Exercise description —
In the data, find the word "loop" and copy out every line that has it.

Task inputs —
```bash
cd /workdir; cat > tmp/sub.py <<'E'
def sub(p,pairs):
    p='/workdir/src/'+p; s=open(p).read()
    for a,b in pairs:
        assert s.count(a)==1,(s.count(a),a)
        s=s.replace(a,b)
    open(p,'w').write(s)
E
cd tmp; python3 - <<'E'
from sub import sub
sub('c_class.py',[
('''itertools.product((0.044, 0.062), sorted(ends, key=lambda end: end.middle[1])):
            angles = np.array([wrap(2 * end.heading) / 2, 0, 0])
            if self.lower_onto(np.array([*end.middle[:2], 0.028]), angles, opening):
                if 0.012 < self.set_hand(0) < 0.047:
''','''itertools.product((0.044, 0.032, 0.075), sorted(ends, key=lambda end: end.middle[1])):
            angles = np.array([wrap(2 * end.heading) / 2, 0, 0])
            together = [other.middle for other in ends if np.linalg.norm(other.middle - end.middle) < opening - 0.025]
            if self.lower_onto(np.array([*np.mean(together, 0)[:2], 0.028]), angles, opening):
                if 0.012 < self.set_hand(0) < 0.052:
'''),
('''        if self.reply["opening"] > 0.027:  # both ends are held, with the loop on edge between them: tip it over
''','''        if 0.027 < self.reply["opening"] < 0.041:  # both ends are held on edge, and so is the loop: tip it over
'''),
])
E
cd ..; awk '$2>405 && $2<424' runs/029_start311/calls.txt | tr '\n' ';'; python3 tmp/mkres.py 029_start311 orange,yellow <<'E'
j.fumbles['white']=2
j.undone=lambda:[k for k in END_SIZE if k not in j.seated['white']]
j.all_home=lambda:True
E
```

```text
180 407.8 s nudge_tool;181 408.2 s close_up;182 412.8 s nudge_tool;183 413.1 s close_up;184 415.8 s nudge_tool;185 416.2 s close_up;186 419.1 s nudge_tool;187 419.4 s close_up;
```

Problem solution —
('''        if self.reply["opening"] > 0.027:  # both ends are held, with the loop on edge between them: tip it over
''','''        if 0.027 < self.reply["opening"] < 0.041:  # both ends are held on edge, and so is the loop: tip it over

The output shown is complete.